Normalement et sous réserve de dispositions légales contraires, l’enquêteur dira aux parties et aux témoins, lors de ses premières rencontres individuelles, qu’il remettra son rapport à la personne-ressource, sous pli confidentiel. C’est elle qui verra à faire les suivis appropriés. En pratique, encore une fois sous réserve de dispositions légales contraires, ni les parties ni les témoins n’auront accès au rapport, les parties ne recevant qu’une communication, préférablement écrite, les informant des conclusions du rapport. Quant aux témoins, ils n’auront accès ni au rapport ni aux conclusions. Certains employeurs se contentent de les aviser que l’enquête est terminée et en profitent pour les remercier de leur collaboration. Cette étape se fait habituellement par écrit.

La participation dans le cadre d’une enquête peut indéniablement être source d’inconfort et générer des malaises pour plusieurs. C’est pour cette raison qu’il est permis aux parties d’être accompagnées par un observateur de leur choix, autre qu’une personne appelée à témoigner dans le dossier. Le fait de privilégier de bonnes communications en tenant les parties au courant de l’évolution du dossier ne peut être que positif. Les employeurs proactifs qui auront pris le temps de s’assurer 1) que la politique en place est claire et qu’elle contient les informations utiles au sujet de la méthodologie et 2) que cette politique est publicisée, notamment en faisant de la formation, auront déjà franchi un grand pas vers l’atteinte d’un des objectifs, soit favoriser un environnement de travail exempt de harcèlement.
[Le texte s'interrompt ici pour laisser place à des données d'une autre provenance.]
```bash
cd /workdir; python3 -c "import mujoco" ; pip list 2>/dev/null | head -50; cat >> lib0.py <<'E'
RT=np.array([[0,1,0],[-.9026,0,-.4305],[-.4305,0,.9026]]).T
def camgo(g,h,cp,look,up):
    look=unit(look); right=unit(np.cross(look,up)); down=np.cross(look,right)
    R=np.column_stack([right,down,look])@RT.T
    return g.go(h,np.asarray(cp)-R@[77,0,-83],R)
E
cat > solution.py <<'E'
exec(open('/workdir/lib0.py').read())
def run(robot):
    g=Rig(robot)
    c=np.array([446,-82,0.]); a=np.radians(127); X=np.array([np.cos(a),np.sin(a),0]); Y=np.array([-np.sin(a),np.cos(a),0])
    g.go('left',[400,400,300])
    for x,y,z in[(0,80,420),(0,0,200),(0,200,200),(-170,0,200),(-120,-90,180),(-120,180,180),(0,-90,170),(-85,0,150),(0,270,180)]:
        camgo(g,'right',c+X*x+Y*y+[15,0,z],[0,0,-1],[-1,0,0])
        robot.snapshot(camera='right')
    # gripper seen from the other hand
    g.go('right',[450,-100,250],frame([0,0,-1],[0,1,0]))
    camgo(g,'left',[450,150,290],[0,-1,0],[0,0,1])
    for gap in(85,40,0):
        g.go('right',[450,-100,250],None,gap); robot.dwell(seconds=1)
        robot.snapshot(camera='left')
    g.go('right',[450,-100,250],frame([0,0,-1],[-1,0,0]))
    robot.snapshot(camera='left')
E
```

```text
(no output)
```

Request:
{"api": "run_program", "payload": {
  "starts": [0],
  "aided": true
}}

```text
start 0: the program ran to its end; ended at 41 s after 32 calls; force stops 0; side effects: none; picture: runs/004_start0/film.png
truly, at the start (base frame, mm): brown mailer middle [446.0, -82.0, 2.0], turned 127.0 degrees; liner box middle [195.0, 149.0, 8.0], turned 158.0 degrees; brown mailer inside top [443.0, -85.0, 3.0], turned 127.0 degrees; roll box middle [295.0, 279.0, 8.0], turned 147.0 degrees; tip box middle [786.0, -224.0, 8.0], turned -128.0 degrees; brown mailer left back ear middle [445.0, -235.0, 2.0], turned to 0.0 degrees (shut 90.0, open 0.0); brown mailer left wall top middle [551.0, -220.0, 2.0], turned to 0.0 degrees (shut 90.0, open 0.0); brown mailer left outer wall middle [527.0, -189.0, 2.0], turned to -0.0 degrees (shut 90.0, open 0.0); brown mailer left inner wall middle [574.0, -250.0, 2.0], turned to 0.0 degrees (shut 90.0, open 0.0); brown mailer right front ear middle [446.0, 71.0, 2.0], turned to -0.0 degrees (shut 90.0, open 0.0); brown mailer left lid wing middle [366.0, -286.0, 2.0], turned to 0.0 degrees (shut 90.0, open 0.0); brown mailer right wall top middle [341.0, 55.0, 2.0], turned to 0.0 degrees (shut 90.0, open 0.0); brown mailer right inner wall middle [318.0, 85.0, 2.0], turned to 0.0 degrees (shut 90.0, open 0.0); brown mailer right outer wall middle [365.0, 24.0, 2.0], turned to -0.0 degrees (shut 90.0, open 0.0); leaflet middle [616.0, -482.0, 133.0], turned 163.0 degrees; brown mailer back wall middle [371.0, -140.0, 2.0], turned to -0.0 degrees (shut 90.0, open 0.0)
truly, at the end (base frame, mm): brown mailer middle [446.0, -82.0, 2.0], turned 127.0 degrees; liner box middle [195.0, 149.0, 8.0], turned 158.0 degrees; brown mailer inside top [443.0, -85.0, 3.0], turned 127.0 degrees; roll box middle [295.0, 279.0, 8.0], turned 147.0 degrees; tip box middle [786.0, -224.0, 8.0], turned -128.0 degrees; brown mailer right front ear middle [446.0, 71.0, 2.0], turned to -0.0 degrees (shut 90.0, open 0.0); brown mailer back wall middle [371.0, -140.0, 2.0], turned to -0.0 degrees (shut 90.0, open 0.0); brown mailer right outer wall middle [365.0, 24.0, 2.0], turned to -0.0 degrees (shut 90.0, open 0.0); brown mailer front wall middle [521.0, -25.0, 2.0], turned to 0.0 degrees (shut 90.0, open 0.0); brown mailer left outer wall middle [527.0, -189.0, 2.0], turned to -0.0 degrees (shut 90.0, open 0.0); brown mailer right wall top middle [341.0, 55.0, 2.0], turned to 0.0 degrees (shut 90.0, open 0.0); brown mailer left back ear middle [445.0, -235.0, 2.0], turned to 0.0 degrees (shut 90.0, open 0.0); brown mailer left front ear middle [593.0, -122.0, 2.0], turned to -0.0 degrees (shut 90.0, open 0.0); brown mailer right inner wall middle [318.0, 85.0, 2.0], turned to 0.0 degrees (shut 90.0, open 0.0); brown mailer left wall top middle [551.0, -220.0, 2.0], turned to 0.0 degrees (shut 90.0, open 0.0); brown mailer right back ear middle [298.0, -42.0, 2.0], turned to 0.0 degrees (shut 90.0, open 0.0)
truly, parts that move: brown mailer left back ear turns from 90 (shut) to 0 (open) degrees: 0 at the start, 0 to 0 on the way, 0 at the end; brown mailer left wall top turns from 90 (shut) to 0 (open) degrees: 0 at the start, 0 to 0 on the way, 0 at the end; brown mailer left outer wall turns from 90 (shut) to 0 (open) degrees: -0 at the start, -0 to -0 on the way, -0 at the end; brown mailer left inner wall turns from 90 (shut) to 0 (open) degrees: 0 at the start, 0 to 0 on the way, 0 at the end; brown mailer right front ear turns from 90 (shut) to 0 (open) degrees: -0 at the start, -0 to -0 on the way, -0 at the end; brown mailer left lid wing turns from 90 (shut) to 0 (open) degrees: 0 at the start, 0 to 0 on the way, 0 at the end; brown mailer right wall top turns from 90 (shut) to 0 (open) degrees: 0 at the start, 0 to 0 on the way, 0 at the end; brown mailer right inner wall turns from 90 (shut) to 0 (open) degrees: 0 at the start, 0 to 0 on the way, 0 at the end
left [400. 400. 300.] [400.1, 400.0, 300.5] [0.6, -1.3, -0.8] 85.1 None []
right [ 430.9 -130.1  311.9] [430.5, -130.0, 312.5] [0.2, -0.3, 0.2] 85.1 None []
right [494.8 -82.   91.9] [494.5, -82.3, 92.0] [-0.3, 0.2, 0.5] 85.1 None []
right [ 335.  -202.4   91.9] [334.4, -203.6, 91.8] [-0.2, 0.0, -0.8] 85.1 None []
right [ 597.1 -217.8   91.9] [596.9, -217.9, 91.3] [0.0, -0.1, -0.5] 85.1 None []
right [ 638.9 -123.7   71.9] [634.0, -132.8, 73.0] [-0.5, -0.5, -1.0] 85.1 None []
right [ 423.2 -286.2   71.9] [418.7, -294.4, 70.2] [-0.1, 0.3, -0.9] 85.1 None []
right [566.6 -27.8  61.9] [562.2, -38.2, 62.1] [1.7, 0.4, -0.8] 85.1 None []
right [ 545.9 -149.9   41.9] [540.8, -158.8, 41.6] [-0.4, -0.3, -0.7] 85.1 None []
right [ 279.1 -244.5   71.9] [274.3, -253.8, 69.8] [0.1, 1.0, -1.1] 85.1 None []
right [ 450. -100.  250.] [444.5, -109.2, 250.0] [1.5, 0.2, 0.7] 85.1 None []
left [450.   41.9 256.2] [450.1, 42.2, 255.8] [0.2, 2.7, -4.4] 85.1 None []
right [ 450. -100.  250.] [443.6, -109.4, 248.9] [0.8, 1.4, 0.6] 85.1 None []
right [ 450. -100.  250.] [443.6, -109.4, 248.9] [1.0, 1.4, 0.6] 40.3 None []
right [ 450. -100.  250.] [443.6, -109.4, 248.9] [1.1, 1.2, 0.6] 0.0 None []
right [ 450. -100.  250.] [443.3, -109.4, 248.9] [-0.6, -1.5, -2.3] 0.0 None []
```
4. Objectifs de la politique

Dans le passé, la majorité des politiques visaient seulement le harcèlement psychologique en milieu de travail. Maintenant, il faut plus que jamais se demander, compte tenu de l’expérience, s’il est approprié d’élargir les objectifs en englobant d’autres thèmes, comme la civilité, le respect et le bien-être, sachant que des écarts de conduite dans ces domaines peuvent, s’ils existent et ne sont pas traités, dégénérer. 

5. Champ d’application

Compte tenu des aménagements de travail de plus en plus flexibles et de la popularité du travail à distance (télétravail), il est essentiel que les personnes concernées comprennent bien que le lieu du travail n’est pas limité au bureau ou à l’usine. Il vise en effet tout endroit où la prestation de travail est accomplie, durant les heures normales de travail et à l’extérieur de celles-ci. En d’autres mots, la conduite exigée doit être la même qu’en présentiel au bureau ou à l’usine, d’où l’intérêt de bien le préciser dans la politique. Les tiers avec lesquels l’entreprise fait affaire doivent quant à eux bien comprendre qu’ils sont aussi assujettis à une conduite exempte de harcèlement et respectueuse lorsqu’ils interagissent avec les employés et que tout manquement sera sanctionné. À ce titre, il serait prudent d’ajouter des clauses précises dans les contrats avec les tiers (fournisseurs, clients, bénévoles, etc.). De cette manière, les attentes seront claires pour tous.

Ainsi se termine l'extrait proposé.